Home

I see a light at the end of Canada’s political tunnel. Unfortunately, it’s a train coming at us.

The Liberals, NDP and Bloc signed an accord that would see the Liberals and NDP forming a minority coalition government for a period of thirty months. The Bloc would hold the balance of power with no formal participation in government, but with a commitment not to vote against the government on confidence measures for a period of eighteen months. The cabinet would be comprised of eighteen Liberal and six New Democrat MPs.

Not only was Harper’s inclusion of party subsidies in his discussion on our fiscal circumstance poor judgment, it was poor government. Canada has been living in an insulated economic bubble, but with oil prices dropping and the US consumer not consuming, reality is quickly setting in for her. Tiny subsidies of political parties have no place in a discussion of our economic strategy. Notwithstanding Harper’s mistake, what the merry band of Dion, Layton and their separatist sidekick are doing is an atrocity. We have tremendous economic instability. Adding this to the mix only creates more uncertainty (look at what the Canadian markets have done thus far this week).

What Dion and Layton are proposing is to replace a party that has formed government after winning in accordance with our first past the post system with a government which will appoint a prime minister who will serve only five months (Dion steps down in May). A government that will stand only with the support of a party which has, as its primary purpose, the objective of breaking up the country. This is nothing more than a power grab by the Liberals. They are the heaviest drinkers of the “Liberals as Canada’s naturally governing party” kool-aid. I’m afraid they’re drunk.

I was impressed with Harper and, on balance, still am. However, Canada needs political leaders that are focused on Canada and not on themselves. This is particularly important at this point in our economic history.

At the moment I’m disappointed in all of them.

My take is that he needs to do three things:

(1) He needs to present a budget on January 26th/27th that shows the Canadian people he has a handle on the economic crisis, has accounted for sufficient stimulus.
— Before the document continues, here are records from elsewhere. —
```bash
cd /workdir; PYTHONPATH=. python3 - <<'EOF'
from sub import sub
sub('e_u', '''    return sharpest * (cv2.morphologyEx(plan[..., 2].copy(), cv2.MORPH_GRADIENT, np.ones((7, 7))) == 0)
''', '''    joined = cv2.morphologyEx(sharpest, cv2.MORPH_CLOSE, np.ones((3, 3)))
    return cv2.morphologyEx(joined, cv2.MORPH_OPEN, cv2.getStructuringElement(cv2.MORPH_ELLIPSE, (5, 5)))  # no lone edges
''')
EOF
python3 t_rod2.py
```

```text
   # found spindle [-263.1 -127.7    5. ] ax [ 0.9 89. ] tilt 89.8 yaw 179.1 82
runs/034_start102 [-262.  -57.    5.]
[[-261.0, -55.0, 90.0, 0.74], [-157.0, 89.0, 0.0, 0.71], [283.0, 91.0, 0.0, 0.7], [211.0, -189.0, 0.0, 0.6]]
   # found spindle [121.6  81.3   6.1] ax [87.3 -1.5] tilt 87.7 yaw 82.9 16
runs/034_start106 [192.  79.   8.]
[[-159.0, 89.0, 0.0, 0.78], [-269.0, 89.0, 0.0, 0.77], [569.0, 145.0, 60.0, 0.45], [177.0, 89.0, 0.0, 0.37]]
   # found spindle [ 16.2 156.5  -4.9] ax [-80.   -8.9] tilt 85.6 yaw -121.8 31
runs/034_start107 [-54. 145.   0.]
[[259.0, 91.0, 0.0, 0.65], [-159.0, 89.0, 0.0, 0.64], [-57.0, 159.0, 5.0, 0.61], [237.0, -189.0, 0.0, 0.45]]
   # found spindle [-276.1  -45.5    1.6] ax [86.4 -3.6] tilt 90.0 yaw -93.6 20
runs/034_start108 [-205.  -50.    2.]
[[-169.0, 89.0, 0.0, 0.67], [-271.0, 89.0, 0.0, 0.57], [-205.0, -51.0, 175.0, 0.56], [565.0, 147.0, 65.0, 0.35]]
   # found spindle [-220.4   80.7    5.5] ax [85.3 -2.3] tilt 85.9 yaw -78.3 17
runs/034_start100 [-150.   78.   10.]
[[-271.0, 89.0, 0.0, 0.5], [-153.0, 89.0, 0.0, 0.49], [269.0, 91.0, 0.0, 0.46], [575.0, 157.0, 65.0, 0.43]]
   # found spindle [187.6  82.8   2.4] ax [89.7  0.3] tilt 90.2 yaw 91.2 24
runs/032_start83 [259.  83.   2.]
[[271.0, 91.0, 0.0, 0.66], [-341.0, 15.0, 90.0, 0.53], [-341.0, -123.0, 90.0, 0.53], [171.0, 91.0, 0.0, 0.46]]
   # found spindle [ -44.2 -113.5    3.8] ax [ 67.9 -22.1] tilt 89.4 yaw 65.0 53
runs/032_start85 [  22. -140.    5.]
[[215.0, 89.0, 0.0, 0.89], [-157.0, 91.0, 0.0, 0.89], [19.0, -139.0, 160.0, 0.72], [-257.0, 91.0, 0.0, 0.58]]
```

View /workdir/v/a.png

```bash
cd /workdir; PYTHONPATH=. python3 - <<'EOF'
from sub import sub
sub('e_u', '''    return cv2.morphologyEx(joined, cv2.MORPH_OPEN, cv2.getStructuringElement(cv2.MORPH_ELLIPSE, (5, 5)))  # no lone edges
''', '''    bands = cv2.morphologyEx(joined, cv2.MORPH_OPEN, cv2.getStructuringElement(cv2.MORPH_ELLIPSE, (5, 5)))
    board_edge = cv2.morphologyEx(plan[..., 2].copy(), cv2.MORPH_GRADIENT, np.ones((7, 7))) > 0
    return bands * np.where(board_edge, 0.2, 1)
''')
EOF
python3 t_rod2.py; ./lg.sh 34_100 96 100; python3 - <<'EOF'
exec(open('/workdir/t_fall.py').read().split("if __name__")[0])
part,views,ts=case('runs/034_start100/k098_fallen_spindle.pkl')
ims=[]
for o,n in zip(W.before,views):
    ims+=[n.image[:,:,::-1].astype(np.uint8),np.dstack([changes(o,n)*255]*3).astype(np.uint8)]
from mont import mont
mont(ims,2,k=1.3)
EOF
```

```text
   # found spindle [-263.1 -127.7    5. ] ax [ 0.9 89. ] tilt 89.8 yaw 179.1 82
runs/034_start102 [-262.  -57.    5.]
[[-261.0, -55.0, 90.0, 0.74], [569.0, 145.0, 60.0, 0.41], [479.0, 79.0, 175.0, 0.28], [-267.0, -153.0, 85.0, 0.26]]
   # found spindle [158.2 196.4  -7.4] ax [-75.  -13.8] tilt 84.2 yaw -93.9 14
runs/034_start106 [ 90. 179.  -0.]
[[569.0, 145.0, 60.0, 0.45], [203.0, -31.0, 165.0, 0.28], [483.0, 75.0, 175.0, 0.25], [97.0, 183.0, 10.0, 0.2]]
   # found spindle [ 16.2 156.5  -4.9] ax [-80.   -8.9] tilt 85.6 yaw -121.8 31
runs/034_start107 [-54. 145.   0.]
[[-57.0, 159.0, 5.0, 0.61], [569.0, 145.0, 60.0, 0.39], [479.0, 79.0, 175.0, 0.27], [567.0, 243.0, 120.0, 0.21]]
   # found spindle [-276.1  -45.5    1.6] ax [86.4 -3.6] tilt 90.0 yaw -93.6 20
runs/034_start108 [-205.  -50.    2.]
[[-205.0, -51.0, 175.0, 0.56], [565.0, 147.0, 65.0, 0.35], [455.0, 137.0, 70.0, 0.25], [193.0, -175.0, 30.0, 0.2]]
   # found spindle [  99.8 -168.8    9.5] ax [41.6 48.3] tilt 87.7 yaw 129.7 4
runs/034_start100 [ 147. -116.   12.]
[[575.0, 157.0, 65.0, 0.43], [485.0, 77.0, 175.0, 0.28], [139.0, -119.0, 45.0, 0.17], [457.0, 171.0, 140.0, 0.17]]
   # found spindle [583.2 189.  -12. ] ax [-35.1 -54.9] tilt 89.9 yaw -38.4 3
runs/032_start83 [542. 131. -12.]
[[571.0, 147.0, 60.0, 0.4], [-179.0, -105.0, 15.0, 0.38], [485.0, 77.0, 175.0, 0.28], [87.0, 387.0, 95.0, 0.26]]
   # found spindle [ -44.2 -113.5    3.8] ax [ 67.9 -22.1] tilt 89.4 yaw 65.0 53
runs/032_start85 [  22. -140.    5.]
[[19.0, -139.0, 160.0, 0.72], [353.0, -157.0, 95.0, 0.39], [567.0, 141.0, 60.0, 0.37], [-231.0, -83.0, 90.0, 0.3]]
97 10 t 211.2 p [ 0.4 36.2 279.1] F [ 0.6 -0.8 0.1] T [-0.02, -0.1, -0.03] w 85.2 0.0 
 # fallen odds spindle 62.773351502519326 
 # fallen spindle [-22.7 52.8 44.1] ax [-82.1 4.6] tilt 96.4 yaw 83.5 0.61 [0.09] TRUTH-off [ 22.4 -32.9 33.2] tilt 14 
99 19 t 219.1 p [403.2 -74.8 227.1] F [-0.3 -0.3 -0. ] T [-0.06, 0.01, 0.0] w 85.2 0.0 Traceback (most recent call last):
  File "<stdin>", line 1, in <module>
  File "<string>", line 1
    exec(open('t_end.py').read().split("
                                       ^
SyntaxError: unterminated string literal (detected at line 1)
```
(2) He needs to campaign hard between now and then and show the Canadian people that, if the government does fall on the 26th or 27th, the decision in respect of who forms government should be made the people and not by a back room deal comprised of the Liberals, the NDP and the separatists.

(3) He needs to do everything he can to drive a wedge into the coalition. There are numerous Liberals whose support of the coalition is very soft. He needs to show them that getting into bed with the separatists is bad for Canada. Moreover, he needs to show that the coalition would, ultimately, be bad for the Liberal Party (which is what the Liberals have shown themselves to care most about).